Carlos Cruz-Diez is a historic protagonist of the kinetic and optical art movements. In October 2016 he dialogued with the architecture of Auguste Perret (“Un être flottant,” Palais d’Iéna, Paris) via monumental environments made especially for the site or adapted to it. This exhibition at Galerie Mitterrand, also curated by Matthieu Poirier, is the retrospective counterpoint to that event, featuring over thirty key works by this artist born in Caracas in 1923. These paintings, reliefs and environments made between the 1950s and the present demonstrate the constant exploration of colour as a spatial and sensorial phenomenon by this artist now aged 93 – the investigation of colour as that “floating creature” dreamed of by Wassily Kandinsky.
Trained at the fine arts school in Caracas, where he obtained his professorial diploma in 1945, Cruz-Diez spent the 1950s between Caracas, Barcelona and Paris, eventually settling in the French capital. It was in 1954 that his work took on abstract turn, and when the artist began his constant challenging of the support’s sensorial passivity. His Proyectos murales (1954), abstract reliefs in the tradition of Sophie Tauber-Arp’s Neoplasticism, were painted in primary colours and stood out from their immaculate support as a result of the ambient light and its variations. Equally surprising is the fact that the salient elements of these reliefs could be freely handled by viewers. In 1955 the intertwining structures of the Parénquimas series had elements of both Informel art and cellular microscopy. In 1956 this play of meshes took a more geometrical turn and the surface of the painting, covered with elongated triangles painted in violently clashing primary colours, producing powerful effects of visual instability. These works also prefigure the system of vertical, parallel lines that continues to obtain in the artist’s most recent pieces.
For Cruz-Diez, the fixity of the composition, even when abstract, is simply one more image, a new iconography, as symbolical and narrative, and even anecdotal, as figurative art. As of 1958 the artist saw a way out of this impasse in the colour theories formulated by Ogden Rood and Eugène Chevreul in the 19th century and applied in the Neo-Impressionism of Georges Seurat, the Analytical Cubism of Pablo Picasso and Georges Braque, the Futurism of Giacomo Balla and the Suprematism of Kazimir Malevich, from which movements he took his own use of vibration, acceleration and suspension. He is just as fascinated by the most recent scientific discoveries, with modern graphics, photography and reprography on one side, and optics, cognitive psychology and the phenomenology of perception on the other. For Cruz-Diez, the work of art must be “kinetic” and “dynamogenic”: in other words, the visual element, if not necessarily mobile itself, must elicit movement – a motor reaction – in the beholder.

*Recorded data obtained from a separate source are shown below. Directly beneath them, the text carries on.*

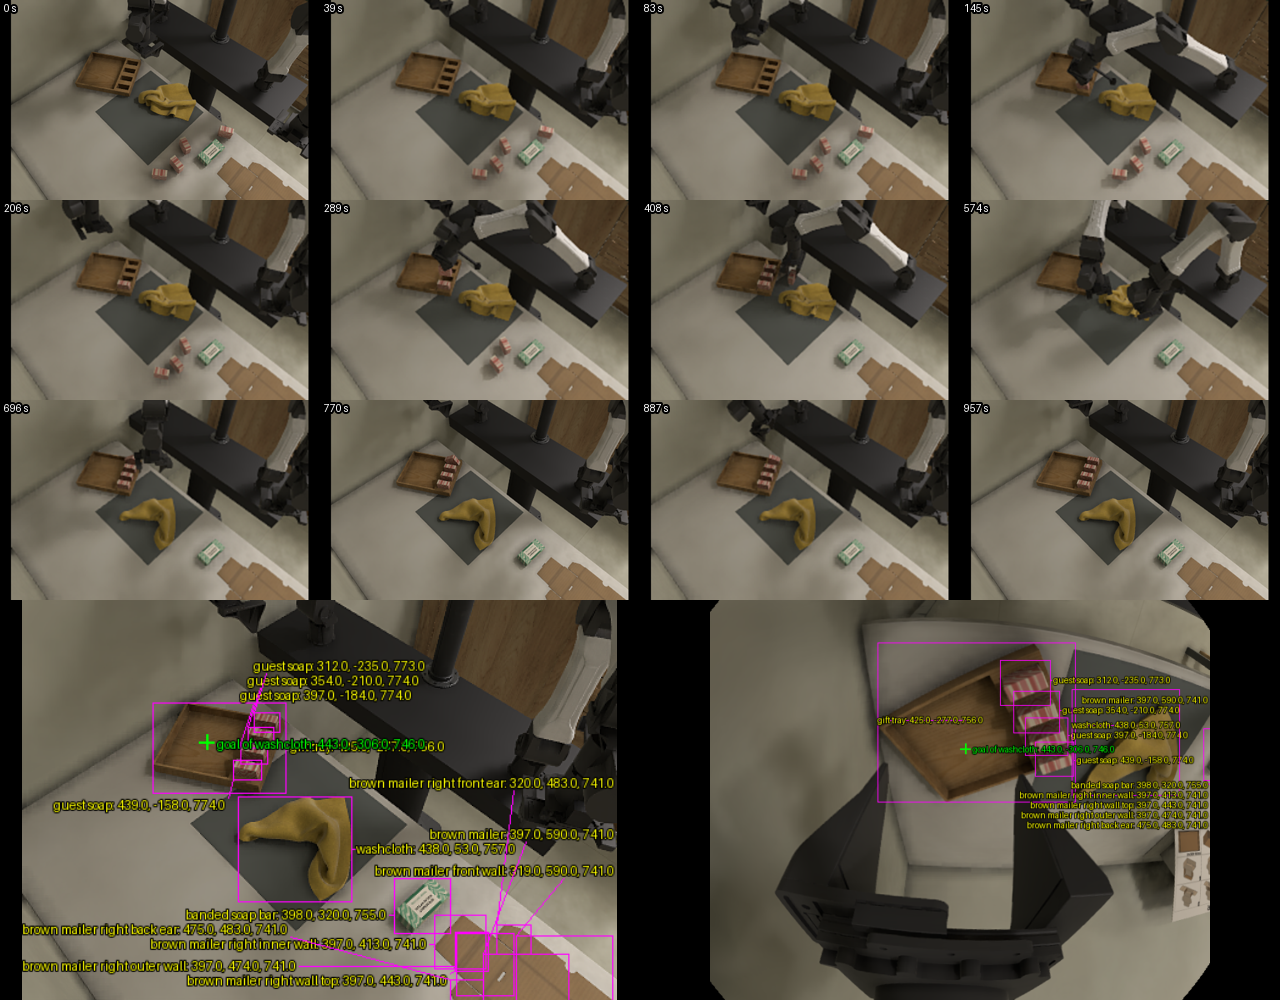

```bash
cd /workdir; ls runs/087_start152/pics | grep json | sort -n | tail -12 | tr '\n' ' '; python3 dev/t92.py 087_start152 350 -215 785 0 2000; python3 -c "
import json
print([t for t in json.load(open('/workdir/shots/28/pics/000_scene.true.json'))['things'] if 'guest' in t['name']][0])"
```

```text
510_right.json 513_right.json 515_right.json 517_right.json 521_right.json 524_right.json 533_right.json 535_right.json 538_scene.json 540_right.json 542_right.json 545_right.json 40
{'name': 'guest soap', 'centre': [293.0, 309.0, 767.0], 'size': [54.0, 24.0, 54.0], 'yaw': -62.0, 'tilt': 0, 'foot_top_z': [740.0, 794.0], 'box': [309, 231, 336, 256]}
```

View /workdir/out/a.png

Also, and above all, it must produce the “atmospheric” sensation of an impalpable phenomenon, that of a pure colour floating in physical space and, especially, between the eye and the brain, in the psycho-physiological field of perception.
In the 1960s and 70s, this aesthetic orientation acquired a political or, we might say, democratic connotation in the artist’s work, in that it challenged the artistic hierarchy for which the artwork (or its creator) is seen as more important than the beholder. His idea of active participation, that is, of involving a volitional body that is not just subjected to a message, even a symbolic one, is explored in various ways in Cruz-Diez’s series, not in accordance with themes or subjects, but following various colour-related phenomena, processes or methods (as of the late 1950s, the prefix chromo- began to be included almost systematically in his titles). This exhibition sets out to convey the different facets of the artist’s world as fully as possible, with pictures (Couleurs additives, from 1959 and Inductions chromatiques from 1963) that are painted, silkscreened or, in recent years, printed from electronic files. Cruz-Diez employs the inventive potential of technology in order to achieve what one could describe as a “surgical” formal precision, the aim being to constantly improve the work’s sensorial effectiveness. These elements also concern his reliefs (the Physichromies, from 1959). Most of these do not actually consist of a three-dimensional form projecting from a ground but an entire plane divided into a multiplicity of fine vertical partitions, themselves constituted by strips made from various materials (cardboard, Plexiglas, metal, etc.) and held perpendicular to the vertical support.
From work on the plane whose colour palpitates and spreads into space, via environments that play on architectural elements, Cruz-Diez pursues a singular conception of abstraction that one could describe as “Heraclitean”: we never bathe in the same river twice. These works embody a similar idea of flux, in which colour is not a given state but a mutation that is continuous in real time and space (although it is, regrettably, inevitably interrupted in photographic documents). This palpable transformation, with no final state, no analysable, concrete result, is obtained by systematic, programmed and modular variations, instead of “pictorial,” subjective or gestural ones.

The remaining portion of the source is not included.